Elon Musk and Alice Weidel (AfD) Interview, Full Translation: Okhotsk Magazine
I’ve had this talk with lots of people in Israel. They’d ask when this approach ever worked, and I’d point to a big example. The Treaty of Versailles after World War I was brutally unfair to Germany and bred massive resentment. It slammed Germany with extreme reparations, paving the way for World War II. Without Versailles, Hitler wouldn’t have risen. But we learned from it. After World War II, when Germany and Japan lost, the U.S. stepped in to help them rebuild with financial aid. Now they’re allies. That’s a huge, fundamental lesson from history.
This shows what happens when incentives are poorly designed.
A System of Agents brings Service-as-Software to life
If AI replaces jobs, seat-based pricing won’t make much money. An outcome-based business model makes more sense.
I’ve been thinking that outcome-based systems could spread to different parts of the economy. Back in the day, companies paid employees by the hour, week, or month, and freelancers or contractors got project-based fees. That setup always raised the question, “Are they worth this much?”—leading to attempts to measure work quality and quantity through hours, performance, reviews, and so on.

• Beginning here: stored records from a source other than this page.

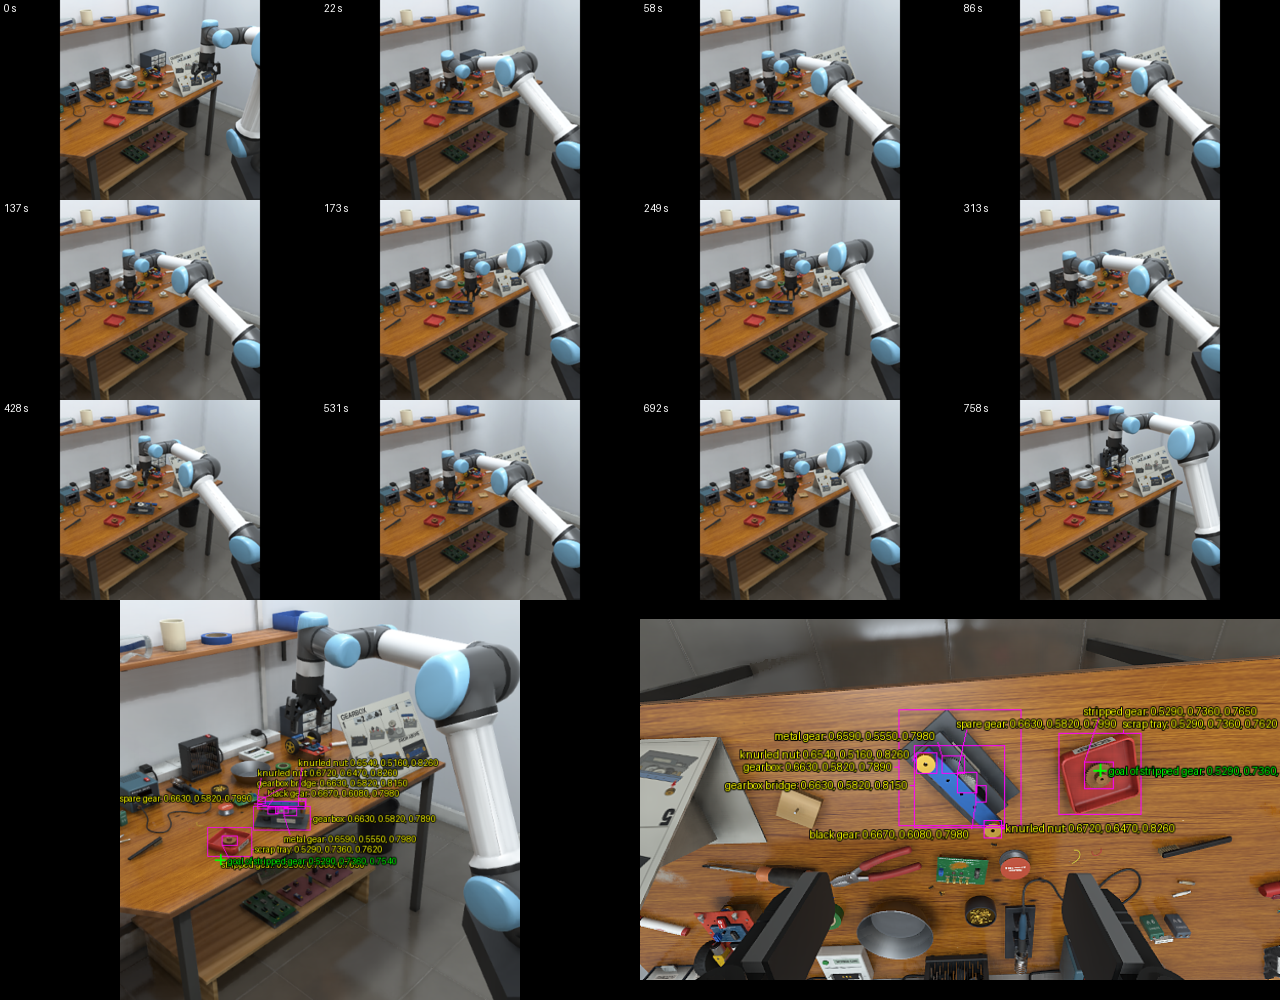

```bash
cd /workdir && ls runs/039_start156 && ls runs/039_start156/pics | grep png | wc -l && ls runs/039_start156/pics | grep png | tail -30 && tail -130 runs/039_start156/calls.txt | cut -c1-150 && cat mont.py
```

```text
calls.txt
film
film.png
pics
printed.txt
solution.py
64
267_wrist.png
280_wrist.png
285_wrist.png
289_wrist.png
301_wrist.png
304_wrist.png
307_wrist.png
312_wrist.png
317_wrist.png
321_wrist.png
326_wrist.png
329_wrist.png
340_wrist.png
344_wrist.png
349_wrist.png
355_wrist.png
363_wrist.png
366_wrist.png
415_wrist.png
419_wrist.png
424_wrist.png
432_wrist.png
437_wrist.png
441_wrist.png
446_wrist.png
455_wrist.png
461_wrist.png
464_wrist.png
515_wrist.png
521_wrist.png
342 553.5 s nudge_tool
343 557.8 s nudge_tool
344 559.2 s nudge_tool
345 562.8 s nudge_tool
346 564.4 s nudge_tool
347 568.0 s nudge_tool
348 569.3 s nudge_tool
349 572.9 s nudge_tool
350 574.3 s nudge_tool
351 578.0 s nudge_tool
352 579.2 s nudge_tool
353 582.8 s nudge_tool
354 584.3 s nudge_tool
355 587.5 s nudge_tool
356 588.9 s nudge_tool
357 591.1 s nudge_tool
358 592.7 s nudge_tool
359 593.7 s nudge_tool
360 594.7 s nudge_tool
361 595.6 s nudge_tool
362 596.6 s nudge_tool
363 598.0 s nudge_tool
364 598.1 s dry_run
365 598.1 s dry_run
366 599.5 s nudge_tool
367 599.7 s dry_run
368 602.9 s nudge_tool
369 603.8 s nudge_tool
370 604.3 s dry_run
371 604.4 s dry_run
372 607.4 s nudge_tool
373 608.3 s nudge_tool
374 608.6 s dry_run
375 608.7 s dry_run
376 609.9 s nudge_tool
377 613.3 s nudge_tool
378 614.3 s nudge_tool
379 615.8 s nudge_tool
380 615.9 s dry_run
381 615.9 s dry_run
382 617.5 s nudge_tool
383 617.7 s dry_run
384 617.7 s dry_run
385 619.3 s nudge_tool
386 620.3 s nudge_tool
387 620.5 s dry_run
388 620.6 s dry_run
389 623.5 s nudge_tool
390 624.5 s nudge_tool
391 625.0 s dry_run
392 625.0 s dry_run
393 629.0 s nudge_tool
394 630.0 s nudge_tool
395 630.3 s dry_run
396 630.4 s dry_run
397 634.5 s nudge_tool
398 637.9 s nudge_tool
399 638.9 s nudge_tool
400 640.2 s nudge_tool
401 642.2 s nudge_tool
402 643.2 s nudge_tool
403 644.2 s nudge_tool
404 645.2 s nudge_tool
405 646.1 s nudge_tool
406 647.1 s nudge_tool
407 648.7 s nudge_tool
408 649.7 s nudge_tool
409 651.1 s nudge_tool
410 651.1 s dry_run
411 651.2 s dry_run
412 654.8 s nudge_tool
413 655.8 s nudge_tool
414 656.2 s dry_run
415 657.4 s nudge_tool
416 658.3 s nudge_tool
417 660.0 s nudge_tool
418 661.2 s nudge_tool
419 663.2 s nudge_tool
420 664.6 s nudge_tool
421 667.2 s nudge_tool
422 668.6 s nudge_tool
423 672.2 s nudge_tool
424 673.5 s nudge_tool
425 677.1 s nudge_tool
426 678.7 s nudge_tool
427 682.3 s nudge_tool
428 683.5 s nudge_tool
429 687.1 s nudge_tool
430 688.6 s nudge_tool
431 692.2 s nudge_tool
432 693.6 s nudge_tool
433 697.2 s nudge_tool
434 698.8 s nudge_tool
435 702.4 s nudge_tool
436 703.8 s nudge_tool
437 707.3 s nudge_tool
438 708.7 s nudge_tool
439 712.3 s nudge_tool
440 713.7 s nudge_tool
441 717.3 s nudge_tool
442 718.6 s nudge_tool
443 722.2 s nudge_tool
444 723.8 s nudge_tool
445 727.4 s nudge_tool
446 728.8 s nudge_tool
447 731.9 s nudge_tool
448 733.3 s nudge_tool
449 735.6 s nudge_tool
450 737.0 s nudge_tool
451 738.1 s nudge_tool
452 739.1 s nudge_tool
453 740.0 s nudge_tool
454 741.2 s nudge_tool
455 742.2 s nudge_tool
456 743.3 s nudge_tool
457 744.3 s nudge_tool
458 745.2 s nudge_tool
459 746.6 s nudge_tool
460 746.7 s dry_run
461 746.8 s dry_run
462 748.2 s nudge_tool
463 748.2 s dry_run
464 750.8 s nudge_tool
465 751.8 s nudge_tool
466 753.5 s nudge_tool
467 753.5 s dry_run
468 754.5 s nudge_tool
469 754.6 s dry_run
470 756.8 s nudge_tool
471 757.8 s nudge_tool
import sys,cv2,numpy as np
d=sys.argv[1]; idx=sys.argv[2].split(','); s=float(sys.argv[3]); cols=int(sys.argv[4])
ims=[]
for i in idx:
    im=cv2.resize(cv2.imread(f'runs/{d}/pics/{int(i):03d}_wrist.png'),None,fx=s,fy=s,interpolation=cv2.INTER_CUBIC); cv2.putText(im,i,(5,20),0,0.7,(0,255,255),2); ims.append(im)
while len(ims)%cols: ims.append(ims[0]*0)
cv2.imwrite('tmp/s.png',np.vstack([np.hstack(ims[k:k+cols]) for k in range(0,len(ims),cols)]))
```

Quantifying human work digitally is tricky, but AI agents run on computers and log their actions, making it easy to measure. So as agents grow, I bet we’ll see more outcome-based trends.
The next big thing in 2025 will be…
This post gathers predictions for 2025 from folks across industries. The AI stuff isn’t much different from what we heard 1-2 years ago, but 2025 feels like the year it’ll really hit as tangible results.
Sam Altman on Choosing Projects, Creating Value, and Finding Purpose
It’s way too easy to get lost in work and miss what you’re actually accomplishing. I’ve heard this from so many people: ‘I thought I was crushing it, churning out stuff for 10 years, but looking back, it was totally the wrong path.’ That hits me hard every time.
You’ve got to focus, sure, but after a stretch, step back and ask, ‘Am I on the right track?’ Don’t fall into the trap of those typical 21-22-year-old Silicon Valley dropouts who swear they’ll fix the world in three months, then bail to the next thing when it doesn’t pan out. That’s a mess too.
Finding that balance is tough, but checking in regularly on whether you’re doing meaningful work—and over the right timeframe—is critical.
To avoid long-term missteps, you’ve got to periodically confirm you’re on the right path—otherwise, it’s easy to drift. Our mental energy is limited, so it’s got to go toward what matters.
I finished Siddhartha last week. It clicked that enlightenment doesn’t come from just hearing or seeing—it’s through doing and living it. Also, when someone dies, they turn to dirt, trees grow from that dirt, people or animals eat the fruit, die, and it loops forever. Everything’s connected, helping each other out in this endless cycle. That really resonated. It’s a book packed with life lessons I’ll probably read again and again. But it also says even these lessons aren’t “real”—you’ll keep stumbling and falling to truly learn down the road.